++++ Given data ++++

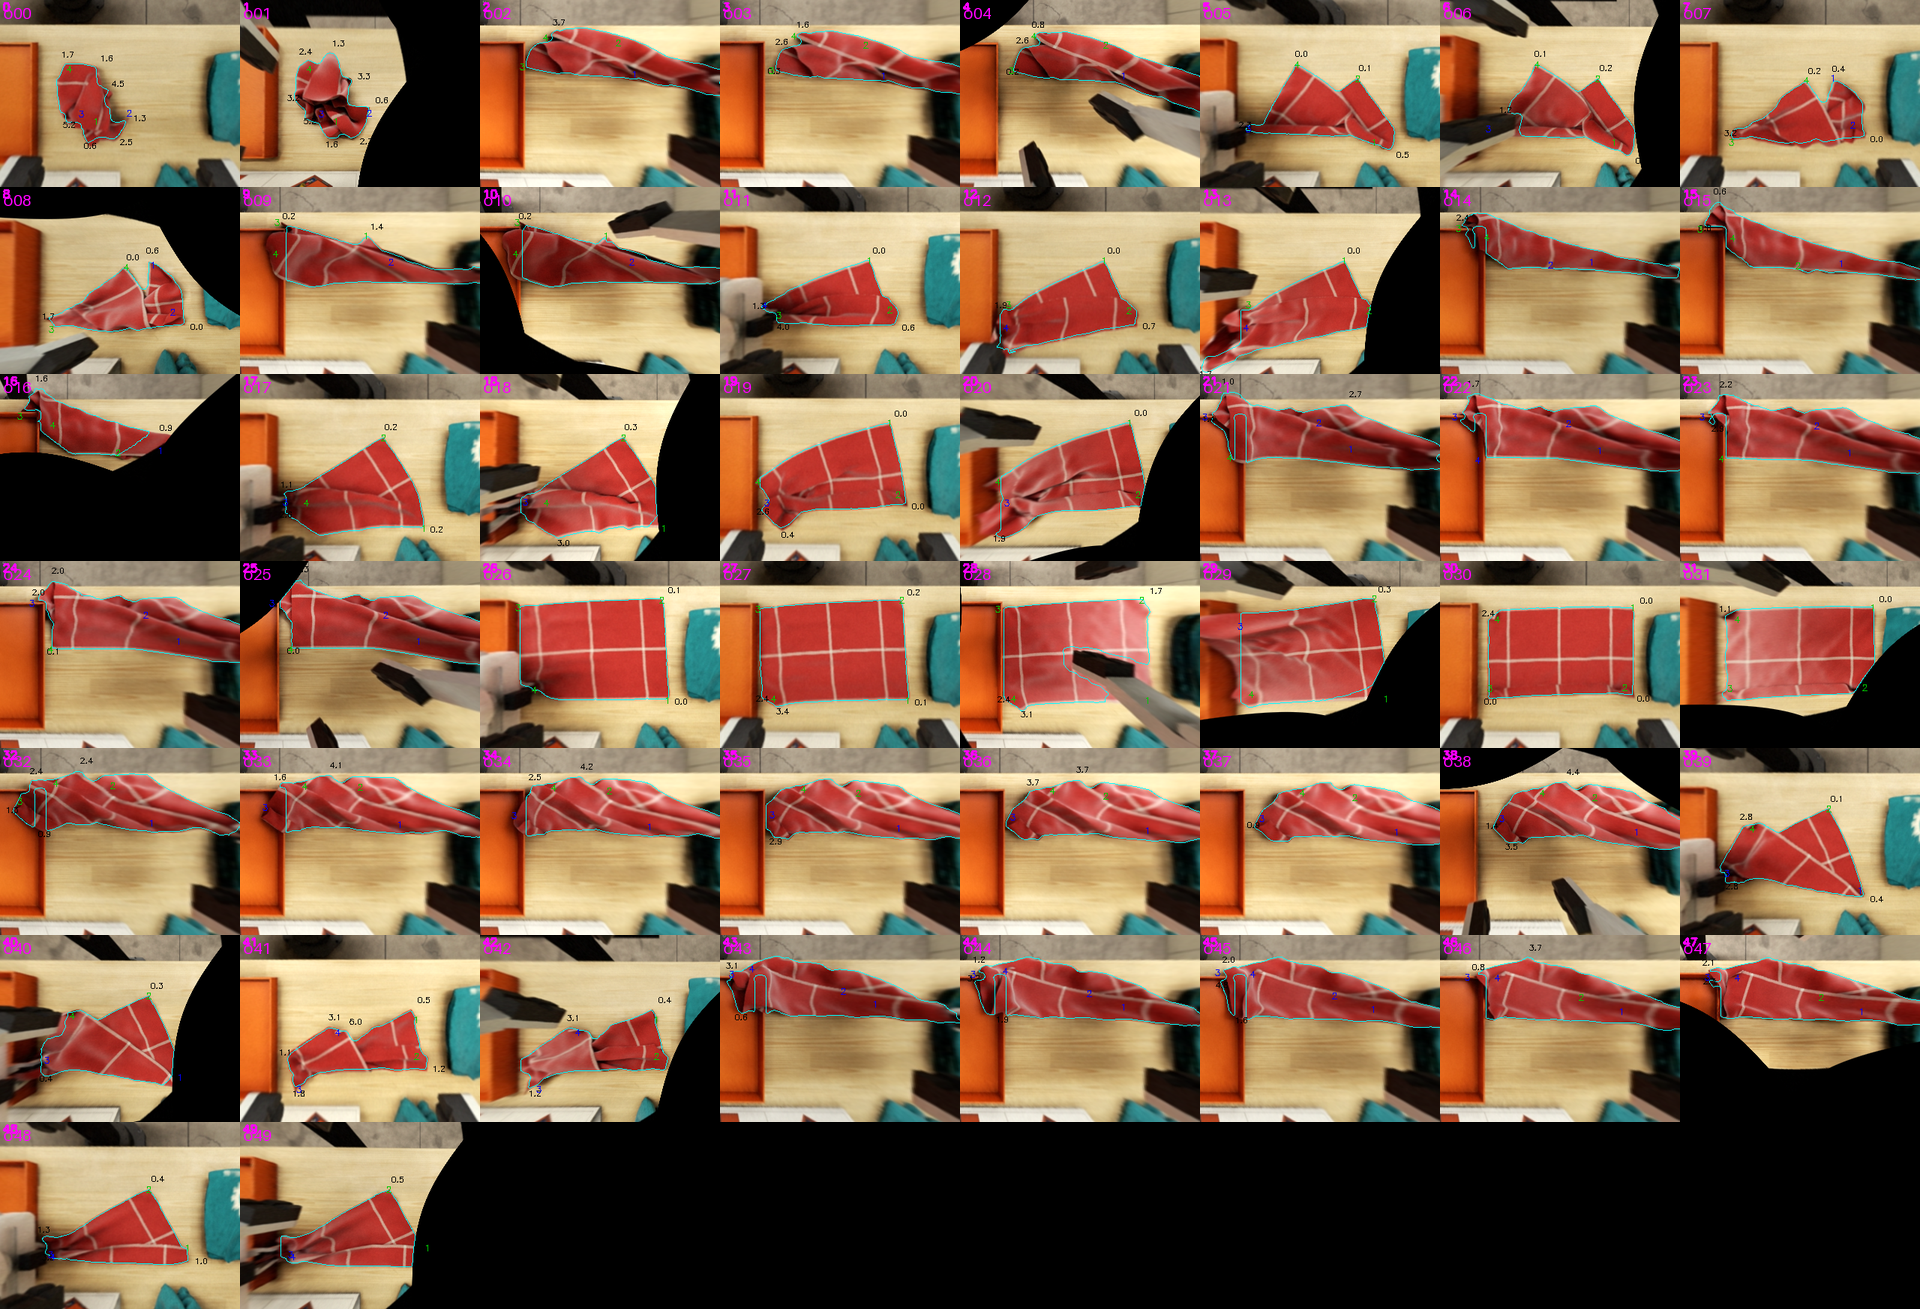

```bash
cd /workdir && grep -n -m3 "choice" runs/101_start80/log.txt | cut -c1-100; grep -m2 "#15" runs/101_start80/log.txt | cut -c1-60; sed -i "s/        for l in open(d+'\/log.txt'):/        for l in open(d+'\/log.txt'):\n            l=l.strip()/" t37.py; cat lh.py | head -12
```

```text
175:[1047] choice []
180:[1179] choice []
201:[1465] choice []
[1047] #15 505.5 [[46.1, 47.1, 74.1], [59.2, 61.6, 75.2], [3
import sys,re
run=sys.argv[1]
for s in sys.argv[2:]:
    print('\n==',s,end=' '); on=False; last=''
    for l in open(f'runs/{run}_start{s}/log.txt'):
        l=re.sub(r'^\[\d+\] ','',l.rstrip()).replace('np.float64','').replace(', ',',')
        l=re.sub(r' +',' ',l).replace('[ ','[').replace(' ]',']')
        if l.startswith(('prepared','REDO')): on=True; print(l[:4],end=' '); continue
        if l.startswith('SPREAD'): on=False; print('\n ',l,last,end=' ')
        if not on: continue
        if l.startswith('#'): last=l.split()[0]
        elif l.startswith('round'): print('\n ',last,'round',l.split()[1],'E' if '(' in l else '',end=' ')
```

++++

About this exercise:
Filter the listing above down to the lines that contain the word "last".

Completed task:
    print('\n==',s,end=' '); on=False; last=''
        if l.startswith('SPREAD'): on=False; print('\n ',l,last,end=' ')
        if l.startswith('#'): last=l.split()[0]
        elif l.startswith('round'): print('\n ',last,'round',l.split()[1],'E' if '(' in l else '',end=' ')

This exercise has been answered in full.